We develop an information-theoretic framework for discrete dynamics grounded in a comparison-cost functional on ratios. Given two quantities compared via their ratio \(x=a/b\), we assign a cost \(F(x)\) measuring deviation from equilibrium (\(x=1\)). Requiring coherent composition under multiplicative chaining imposes a d'Alembert functional equation; together with normalization (\(F(1)=0\)) and quadratic calibration at unity, this yields a unique reciprocal cost functional (proved in a companion paper): \[ J(x) = \tfrac{1}{2}\bigl(x + x^{-1}\bigr) - 1. \] This cost exhibits reciprocity \(J(x)=J(x^{-1})\), vanishes only at \(x=1\), and diverges at boundary regimes \(x\to 0^+\) and \(x\to\infty\), excluding ``nothingness'' configurations. Using \(J\) as input, we introduce a discrete ledger as a minimal lossless encoding of recognition events on directed graphs. Under deterministic update semantics and minimality (no intra-tick ordering metadata), we derive atomic ticks (at most one event per tick). Explicit structural assumptions (conservation, no sources/sinks, pairwise locality, quantization in \(δ\mathbb{Z}\)) force balanced double-entry postings and discrete ledger units. To obtain scalar potentials on graphs with cycles while retaining single-edge impulses per tick, we impose time-aggregated cycle closure (no-arbitrage/clearing over finite windows). Under this hypothesis, cycle closure is equivalent to path-independence, and the cleared cumulative flow admits a unique scalar potential on each connected component (up to additive constant), via a discrete Poincaré lemma. On hypercube graphs \(Q_d\), atomicity imposes a \(2^d\)-tick minimal period, with explicit Gray-code realization at \(d=3\). The framework connects ratio-based divergences, conservative graph flows, and discrete potential theory through a coherence-forced cost structure.

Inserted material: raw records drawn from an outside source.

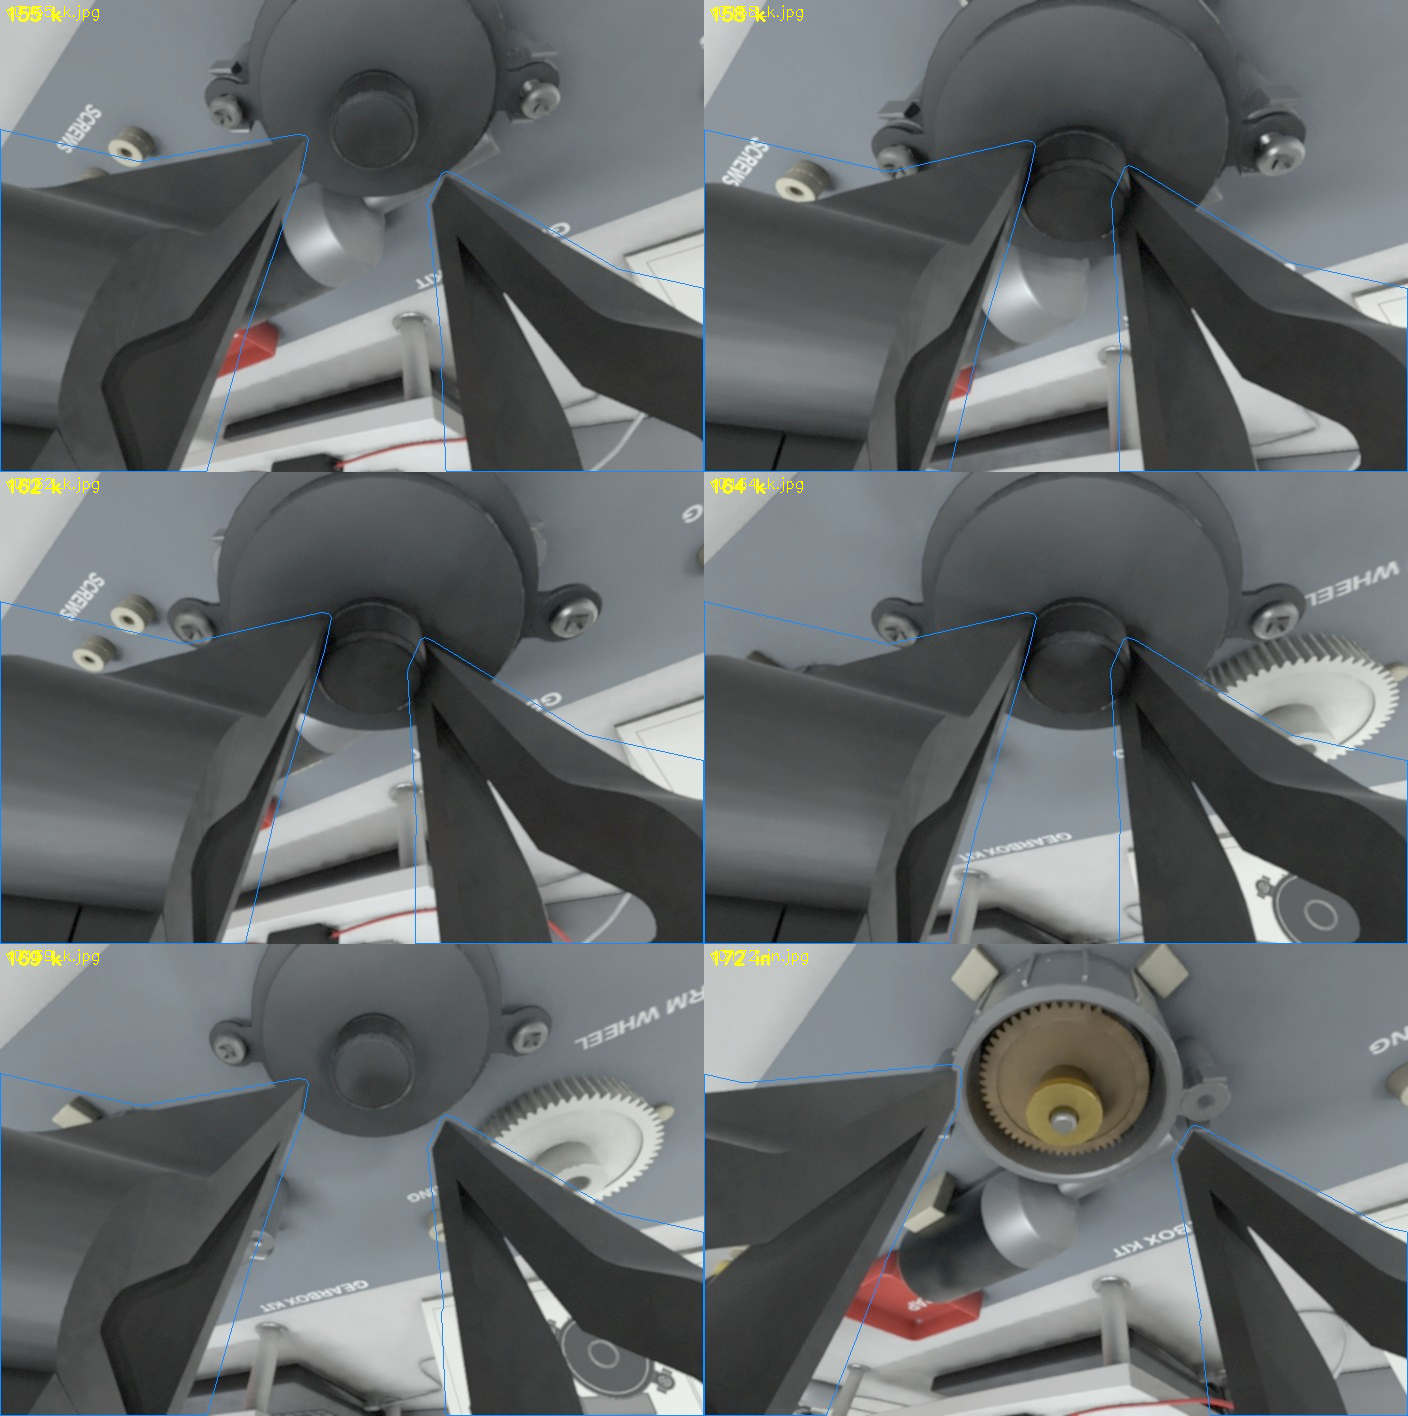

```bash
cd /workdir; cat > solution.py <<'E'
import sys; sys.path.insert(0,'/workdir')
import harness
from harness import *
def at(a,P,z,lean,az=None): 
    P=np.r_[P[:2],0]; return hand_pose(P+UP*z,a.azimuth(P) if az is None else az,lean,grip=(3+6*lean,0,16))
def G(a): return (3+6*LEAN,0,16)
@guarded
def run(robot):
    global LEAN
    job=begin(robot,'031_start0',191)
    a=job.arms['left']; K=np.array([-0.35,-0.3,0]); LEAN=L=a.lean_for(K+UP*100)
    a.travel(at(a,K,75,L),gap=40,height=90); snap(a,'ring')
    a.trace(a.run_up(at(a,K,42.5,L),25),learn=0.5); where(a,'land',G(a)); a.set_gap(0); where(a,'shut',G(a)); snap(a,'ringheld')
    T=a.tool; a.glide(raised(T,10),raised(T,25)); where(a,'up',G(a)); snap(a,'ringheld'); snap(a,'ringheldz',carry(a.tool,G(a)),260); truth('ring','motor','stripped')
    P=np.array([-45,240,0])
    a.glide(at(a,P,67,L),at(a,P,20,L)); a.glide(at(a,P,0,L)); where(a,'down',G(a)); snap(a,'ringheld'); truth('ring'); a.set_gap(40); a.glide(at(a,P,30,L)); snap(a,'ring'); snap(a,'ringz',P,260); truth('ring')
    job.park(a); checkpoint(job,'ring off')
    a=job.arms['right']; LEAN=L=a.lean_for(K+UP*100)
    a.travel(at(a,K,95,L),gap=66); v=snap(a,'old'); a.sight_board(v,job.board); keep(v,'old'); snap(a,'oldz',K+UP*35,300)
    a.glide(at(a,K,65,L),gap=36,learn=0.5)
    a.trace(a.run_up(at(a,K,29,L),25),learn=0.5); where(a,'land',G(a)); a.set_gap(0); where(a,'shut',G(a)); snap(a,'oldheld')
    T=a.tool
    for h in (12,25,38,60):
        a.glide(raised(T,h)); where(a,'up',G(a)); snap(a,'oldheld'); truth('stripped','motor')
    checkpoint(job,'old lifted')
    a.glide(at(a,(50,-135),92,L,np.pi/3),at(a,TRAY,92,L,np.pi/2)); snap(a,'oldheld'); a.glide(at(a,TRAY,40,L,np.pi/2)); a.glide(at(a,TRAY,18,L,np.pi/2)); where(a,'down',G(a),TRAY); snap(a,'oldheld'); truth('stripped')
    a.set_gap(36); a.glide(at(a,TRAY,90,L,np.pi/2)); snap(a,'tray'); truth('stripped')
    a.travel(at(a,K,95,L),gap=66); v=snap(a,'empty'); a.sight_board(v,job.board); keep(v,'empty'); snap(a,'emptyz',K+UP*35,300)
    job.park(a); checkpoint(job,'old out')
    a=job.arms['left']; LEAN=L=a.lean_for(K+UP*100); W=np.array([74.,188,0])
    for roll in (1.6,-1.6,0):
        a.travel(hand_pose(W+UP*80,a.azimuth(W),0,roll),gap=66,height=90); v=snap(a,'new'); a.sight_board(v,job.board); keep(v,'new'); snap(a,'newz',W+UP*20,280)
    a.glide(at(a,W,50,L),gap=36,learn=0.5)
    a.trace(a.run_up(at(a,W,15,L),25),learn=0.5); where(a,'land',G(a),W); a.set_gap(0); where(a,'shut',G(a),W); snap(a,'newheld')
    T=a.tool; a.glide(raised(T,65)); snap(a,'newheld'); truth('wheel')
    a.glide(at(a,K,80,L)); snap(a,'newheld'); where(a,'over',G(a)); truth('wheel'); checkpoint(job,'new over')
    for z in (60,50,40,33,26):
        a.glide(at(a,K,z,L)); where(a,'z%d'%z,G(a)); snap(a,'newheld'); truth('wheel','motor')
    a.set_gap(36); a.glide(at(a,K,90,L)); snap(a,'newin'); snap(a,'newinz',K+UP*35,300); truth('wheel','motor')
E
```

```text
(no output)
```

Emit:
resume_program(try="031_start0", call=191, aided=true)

翻译：我们建立了一个基于比值比较成本泛函的离散动力学信息论框架。给定通过比值 \(x=a/b\) 进行比较的两个量，我们分配一个成本 \(F(x)\) 来衡量其偏离平衡状态 (\(x=1\)) 的程度。要求在乘法链下具有相干复合性，这施加了一个达朗贝尔函数方程；结合归一化条件 (\(F(1)=0\)) 和在单位点处的二次校准，我们得到了一个唯一的互易成本泛函（在配套论文中已证明）：\[ J(x) = \tfrac{1}{2}\bigl(x + x^{-1}\bigr) - 1. \] 该成本具有互易性 \(J(x)=J(x^{-1})\)，仅在 \(x=1\) 时为零，并在边界区域 \(x\to 0^+\) 和 \(x\to\infty\) 处发散，从而排除了“虚无”构型。以 \(J\) 作为输入，我们引入了一种离散账本，作为对有向图上识别事件的最小化无损编码。在确定性更新语义和最小性（无内部时间刻度排序元数据）条件下，我们推导出原子时间刻度（每个刻度至多一个事件）。明确的结构假设（守恒性、无源/汇、成对局部性、在 \(δ\mathbb{Z}\) 上的量子化）强制了平衡的双重记账分录和离散账本单位。为了在具有环路的图上获得标量势，同时保持每个时间刻度的单边冲量，我们施加了时间累积环路闭合条件（在有限时间窗口内无套利/清算）。在此假设下，环路闭合等价于路径无关性，并且经过清算的累积流量在每个连通分量上（相差一个加性常数）允许存在唯一的标量势，这通过一个离散的庞加莱引理实现。在超立方图 \(Q_d\) 上，原子性施加了一个 \(2^d\) 时间刻度的最小周期，并在 \(d=3\) 时给出了明确的格雷码实现。该框架通过一个由相干性强制产生的成本结构，将基于比值的散度、保守图流和离散势理论联系起来。